Italienischer Leuchtkäfer (Luciola italica) aus dem Mittelmeerraum.

Leuchtkäfer sind auf allen Kontinenten mit Ausnahme der Antarktis zu finden. Die am stärksten leuchtende Art ist in Mittel- und Südamerika beheimatet. In Mitteleuropa kennen wir die Kleinen und Grossen Leuchtkäfer sowie die Kurzflügel-Leuchtkäfer. Zudem tauchen mitunter Italienische Leuchtkäfer der Gattung «Luciola» auf, die gelblich-weiss blinken und aus dem Mittelmeerraum eingeschleppt worden sind. Nur diese und die männlichen Kleinen Glühwürmchen senden beim Fliegen Licht aus, die meisten Weibchen sind flugunfähig.

Leuchtkäfer in einem Wald bei Nürnberg mit den Leuchtflecken der am Boden lockenden Weibchen.

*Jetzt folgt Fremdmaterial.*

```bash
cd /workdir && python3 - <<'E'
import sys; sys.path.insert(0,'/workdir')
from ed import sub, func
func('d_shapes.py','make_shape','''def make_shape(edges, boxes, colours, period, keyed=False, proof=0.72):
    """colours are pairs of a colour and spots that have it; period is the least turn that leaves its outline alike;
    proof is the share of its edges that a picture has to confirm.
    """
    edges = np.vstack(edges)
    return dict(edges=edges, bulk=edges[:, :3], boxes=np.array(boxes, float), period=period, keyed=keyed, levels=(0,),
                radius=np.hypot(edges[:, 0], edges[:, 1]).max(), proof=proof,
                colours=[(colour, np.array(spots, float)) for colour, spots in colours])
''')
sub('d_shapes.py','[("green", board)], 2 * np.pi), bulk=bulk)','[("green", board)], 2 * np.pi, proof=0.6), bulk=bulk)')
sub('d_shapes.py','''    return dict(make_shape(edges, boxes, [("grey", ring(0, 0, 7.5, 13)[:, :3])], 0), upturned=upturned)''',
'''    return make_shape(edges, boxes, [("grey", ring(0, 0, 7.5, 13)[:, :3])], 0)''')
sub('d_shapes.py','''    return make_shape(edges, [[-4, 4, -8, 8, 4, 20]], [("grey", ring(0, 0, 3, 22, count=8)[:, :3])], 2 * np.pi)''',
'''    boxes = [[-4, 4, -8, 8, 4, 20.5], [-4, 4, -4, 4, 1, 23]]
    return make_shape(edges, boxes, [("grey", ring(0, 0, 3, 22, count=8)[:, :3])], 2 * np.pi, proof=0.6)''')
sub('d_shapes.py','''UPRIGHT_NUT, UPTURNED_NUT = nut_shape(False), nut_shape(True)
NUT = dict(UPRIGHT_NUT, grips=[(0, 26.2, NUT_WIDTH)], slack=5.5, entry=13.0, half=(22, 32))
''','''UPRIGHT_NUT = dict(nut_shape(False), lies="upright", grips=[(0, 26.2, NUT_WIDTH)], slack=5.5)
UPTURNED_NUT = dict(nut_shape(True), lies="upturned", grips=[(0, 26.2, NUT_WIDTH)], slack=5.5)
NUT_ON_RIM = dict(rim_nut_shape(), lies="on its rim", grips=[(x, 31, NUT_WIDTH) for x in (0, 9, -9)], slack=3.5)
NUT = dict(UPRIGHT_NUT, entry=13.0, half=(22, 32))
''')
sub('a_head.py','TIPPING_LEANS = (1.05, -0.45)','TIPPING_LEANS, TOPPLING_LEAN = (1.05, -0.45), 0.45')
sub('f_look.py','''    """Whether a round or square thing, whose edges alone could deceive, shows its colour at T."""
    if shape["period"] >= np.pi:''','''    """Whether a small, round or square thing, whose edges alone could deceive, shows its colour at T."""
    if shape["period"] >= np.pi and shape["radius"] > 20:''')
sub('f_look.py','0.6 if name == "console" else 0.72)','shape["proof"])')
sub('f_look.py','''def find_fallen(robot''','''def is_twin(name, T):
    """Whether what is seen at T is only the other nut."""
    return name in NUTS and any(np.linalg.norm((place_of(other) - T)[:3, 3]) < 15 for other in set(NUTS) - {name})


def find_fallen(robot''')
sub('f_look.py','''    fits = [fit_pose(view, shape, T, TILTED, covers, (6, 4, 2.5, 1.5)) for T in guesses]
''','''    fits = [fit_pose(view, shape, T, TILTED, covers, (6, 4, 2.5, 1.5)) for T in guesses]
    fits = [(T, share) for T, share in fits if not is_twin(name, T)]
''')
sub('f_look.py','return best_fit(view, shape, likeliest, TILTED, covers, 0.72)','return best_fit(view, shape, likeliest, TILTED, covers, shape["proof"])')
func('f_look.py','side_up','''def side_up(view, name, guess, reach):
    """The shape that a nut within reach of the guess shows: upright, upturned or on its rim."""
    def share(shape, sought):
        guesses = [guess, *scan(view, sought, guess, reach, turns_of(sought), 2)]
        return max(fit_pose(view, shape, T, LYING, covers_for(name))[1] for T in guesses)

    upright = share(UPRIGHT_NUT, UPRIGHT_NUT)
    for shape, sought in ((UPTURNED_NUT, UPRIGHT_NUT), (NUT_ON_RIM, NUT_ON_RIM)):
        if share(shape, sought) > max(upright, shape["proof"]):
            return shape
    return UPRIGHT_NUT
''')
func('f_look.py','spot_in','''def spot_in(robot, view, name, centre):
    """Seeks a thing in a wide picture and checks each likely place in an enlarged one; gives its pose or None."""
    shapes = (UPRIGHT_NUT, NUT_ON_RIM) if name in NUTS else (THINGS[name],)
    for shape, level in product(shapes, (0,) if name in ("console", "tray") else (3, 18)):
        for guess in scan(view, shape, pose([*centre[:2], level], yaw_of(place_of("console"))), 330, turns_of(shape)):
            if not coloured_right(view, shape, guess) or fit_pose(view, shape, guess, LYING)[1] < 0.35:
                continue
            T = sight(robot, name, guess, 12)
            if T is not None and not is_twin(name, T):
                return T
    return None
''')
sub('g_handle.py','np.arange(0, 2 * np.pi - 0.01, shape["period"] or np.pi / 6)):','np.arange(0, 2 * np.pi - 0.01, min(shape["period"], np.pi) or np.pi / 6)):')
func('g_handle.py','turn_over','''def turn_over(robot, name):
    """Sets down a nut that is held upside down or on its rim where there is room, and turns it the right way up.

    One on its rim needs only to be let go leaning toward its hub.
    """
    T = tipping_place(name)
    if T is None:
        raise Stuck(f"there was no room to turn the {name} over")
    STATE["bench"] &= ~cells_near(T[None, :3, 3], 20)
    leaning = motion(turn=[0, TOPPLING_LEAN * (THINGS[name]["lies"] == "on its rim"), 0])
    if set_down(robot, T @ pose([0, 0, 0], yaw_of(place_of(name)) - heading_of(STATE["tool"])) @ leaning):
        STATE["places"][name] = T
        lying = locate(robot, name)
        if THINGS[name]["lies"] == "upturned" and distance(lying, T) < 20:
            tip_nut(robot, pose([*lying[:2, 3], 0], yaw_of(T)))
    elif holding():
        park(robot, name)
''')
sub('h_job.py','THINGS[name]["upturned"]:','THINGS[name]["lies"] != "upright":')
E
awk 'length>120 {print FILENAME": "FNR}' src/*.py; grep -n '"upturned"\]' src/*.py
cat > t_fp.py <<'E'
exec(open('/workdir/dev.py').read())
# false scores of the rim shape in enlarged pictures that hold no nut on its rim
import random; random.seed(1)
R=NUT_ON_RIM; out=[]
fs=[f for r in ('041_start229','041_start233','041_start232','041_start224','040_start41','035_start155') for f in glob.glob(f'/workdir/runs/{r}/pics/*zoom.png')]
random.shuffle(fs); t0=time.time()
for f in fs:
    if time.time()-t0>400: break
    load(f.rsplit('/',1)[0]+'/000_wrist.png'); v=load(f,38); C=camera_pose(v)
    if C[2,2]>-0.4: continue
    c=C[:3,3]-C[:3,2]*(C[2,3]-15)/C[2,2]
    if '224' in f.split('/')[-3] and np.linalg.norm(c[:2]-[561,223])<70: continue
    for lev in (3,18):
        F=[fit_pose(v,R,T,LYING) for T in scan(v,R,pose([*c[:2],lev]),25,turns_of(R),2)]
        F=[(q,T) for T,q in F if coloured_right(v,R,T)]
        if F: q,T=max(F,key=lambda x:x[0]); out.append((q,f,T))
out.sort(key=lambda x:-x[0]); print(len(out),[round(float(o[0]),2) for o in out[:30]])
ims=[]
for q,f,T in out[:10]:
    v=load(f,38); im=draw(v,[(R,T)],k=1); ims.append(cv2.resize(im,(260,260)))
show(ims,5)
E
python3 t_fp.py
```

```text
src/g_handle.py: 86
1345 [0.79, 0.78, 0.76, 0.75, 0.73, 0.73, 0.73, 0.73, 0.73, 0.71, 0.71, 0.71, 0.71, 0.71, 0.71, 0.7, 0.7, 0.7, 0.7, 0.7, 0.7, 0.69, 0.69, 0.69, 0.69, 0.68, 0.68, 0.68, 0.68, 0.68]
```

Die Glühwürmchen sind dämmerungs- und nachtaktiv. Das Leuchten erfüllt in erster Linie die Funktion, Männchen und Weibchen zur Paarung zusammenzuführen. Sie leben an Waldrändern und Böschungen und besiedeln auch naturnahe Gärten und Parkanlagen. Nach der Paarung stirbt das Männchen, das Weibchen legt 60 – 80 Eier im Gras oder unter Steinen ab, löscht sein Licht und stirbt ebenfalls. Die Eier leuchten bereits, vermutlich als Warnung, denn sie sind für die meisten Räuber ungeniessbar oder giftig.

Larve des Grossen Leuchtkäfers beim Fressen einer Schnecke. Foto: Heinz Albers

Nach einem Monat schlüpfen die Larven, wachsen und häuten sich mehrmals, auch sie sind nachtaktiv. Sie ernähren sich von Nackt- oder Gehäuseschnecken, die sie überwältigen, auch wenn sie wesentlich grösser sind als sie selber. Das Opfer wird mit mehreren Giftbissen gelähmt und an einer geschützten Stelle verzehrt.

Die Larven fressen sich zwei bis drei Jahre lang satt, bis sie sich verpuppen und nach etwa einer Woche ausschlüpfen. Die geschlechtsreifen sieben bis zwölf Millimeter grossen Leuchtkäfer nehmen keine Nahrung mehr zu sich; sie leben sozusagen von Luft und Liebe und sterben nach knapp drei Wochen.